The plot follows fireman Guy Montag through a crumbling marriage and a crisis of conscience to a point where saving books from the clutches of his colleagues and escaping the “justice” system are the least of his worries.

“Fahrenheit 451” has been tucked into a niche as a science fiction classic, and there’s no doubt that Bradbury’s speculations about the role of technology in the future were eerily accurate. This may have added to the endurance of the book’s popularity, but an aspect of novel that doesn’t get as much discussion is its role as a horror story. 

Society has managed to survive just fine in a world of cell phones, iPods and plasma TVs, so it’s not the presence of technology that lends the creepy tension to the book. What’s really terrifying about Bradbury’s “future” is the fact that books aren’t allowed there. Combine Bradbury’s rich vocabulary and vividly crafted characters with sinister figures like Captain Beatty and the Mechanical Hound, and you’ve got a piece of fiction that epitomizes the word “nightmare” to anyone who likes to read.

But what, besides a tenuous and unnerving comparison between fireworks and setting houses full of books on fire, does all of this have to do with the Fourth of July?
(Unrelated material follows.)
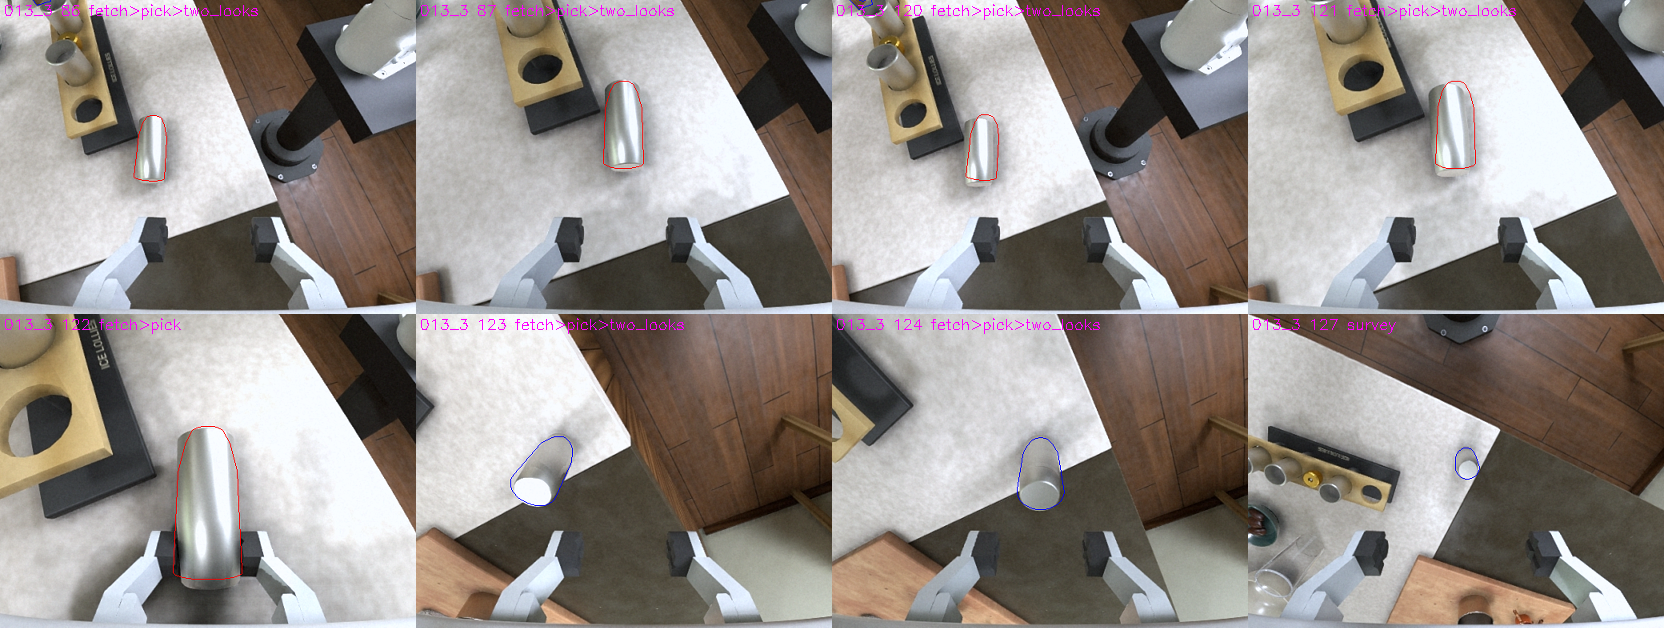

Independence day has become a celebration of our nation’s beginnings and also of what makes it a place to be proud of. I can’t think of a better way to show your patriotism than by simultaneously celebrating and defending intellectual freedom. 

This Independence Day, take a moment to appreciate a book. Read one for fun. Read one for school. Read silly vampire novels if you must. Just read something. And don’t forget to enjoy the fireworks.